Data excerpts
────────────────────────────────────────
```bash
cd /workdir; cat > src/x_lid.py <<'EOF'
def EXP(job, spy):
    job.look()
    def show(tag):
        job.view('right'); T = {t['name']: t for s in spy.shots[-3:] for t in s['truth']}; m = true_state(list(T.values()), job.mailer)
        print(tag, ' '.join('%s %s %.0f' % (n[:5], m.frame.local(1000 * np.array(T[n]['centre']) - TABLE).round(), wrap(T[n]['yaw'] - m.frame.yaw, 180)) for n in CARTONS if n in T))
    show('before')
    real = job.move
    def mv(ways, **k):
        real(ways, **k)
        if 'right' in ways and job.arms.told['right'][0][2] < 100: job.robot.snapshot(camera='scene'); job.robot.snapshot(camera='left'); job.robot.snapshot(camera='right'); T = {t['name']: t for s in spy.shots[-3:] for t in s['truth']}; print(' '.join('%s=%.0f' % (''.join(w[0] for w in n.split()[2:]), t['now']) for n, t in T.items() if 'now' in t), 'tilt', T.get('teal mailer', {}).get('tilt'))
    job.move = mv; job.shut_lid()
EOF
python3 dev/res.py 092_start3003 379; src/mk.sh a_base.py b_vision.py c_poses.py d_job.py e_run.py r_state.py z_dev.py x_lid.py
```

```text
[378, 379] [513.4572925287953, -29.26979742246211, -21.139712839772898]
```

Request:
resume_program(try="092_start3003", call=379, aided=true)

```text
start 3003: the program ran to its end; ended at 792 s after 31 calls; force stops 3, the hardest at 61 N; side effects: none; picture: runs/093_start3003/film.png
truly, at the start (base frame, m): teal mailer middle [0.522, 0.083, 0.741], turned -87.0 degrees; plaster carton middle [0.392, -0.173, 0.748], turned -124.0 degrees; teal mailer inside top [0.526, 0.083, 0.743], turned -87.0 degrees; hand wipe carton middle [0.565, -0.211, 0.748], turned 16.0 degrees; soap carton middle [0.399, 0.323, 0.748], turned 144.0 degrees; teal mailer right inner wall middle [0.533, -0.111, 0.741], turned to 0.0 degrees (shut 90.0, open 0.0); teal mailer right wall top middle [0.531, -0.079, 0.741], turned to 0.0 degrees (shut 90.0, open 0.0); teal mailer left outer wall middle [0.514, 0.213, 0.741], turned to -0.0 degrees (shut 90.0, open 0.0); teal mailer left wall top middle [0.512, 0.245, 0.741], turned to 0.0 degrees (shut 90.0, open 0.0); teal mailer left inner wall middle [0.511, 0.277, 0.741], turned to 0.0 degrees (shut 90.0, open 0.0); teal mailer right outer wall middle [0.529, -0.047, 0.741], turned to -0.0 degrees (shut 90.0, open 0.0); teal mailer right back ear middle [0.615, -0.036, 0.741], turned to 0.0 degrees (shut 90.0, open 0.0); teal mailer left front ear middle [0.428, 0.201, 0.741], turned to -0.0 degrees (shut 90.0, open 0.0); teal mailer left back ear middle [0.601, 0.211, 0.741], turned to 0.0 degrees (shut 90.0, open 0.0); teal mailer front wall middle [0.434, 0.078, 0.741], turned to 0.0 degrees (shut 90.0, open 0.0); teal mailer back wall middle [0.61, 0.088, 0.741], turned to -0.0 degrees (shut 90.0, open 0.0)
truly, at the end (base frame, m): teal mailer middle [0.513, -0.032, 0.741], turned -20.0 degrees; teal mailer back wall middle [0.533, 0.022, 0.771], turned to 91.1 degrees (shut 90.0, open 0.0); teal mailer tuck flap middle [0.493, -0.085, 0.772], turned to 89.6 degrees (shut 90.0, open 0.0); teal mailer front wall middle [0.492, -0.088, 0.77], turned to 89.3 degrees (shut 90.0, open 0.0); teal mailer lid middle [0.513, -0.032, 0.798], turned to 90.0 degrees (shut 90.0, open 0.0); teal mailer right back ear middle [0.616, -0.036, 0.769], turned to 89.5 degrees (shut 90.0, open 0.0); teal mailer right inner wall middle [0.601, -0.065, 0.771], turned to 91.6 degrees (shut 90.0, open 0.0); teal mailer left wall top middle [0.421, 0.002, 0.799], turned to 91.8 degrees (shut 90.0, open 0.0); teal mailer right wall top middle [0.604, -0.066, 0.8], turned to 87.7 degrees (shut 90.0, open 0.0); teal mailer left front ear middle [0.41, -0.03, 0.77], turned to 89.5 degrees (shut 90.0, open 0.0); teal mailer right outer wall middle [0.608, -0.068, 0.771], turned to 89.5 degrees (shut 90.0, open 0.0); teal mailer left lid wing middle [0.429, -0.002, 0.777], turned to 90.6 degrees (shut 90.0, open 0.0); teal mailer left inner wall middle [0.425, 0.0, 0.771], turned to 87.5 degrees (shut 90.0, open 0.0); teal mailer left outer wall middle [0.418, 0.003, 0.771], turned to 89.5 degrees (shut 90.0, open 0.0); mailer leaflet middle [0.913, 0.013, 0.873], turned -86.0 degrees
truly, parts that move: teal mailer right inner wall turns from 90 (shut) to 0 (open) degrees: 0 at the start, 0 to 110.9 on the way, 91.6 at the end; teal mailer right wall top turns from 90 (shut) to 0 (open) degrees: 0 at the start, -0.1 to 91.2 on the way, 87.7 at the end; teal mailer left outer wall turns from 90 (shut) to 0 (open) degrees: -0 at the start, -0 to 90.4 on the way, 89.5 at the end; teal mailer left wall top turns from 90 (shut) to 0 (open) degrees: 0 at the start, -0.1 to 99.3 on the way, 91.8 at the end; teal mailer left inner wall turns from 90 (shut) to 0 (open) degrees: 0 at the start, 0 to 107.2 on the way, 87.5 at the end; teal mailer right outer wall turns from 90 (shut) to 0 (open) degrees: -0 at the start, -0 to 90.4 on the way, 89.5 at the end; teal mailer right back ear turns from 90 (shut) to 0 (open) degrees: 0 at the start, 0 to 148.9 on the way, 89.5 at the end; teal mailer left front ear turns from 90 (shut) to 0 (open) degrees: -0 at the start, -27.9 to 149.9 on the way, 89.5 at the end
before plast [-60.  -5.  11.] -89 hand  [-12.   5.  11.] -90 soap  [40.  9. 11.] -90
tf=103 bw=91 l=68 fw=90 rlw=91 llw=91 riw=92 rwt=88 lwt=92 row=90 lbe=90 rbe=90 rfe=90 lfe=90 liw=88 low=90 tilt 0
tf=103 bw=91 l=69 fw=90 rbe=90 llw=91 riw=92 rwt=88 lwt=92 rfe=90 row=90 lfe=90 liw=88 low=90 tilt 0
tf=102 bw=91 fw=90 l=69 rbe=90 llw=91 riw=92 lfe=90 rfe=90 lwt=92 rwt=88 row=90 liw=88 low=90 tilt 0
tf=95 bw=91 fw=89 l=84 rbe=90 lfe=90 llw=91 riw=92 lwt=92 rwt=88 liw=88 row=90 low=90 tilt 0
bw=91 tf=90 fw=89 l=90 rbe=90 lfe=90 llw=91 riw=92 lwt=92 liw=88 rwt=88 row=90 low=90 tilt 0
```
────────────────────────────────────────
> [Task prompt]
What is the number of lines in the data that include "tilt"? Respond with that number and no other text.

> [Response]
6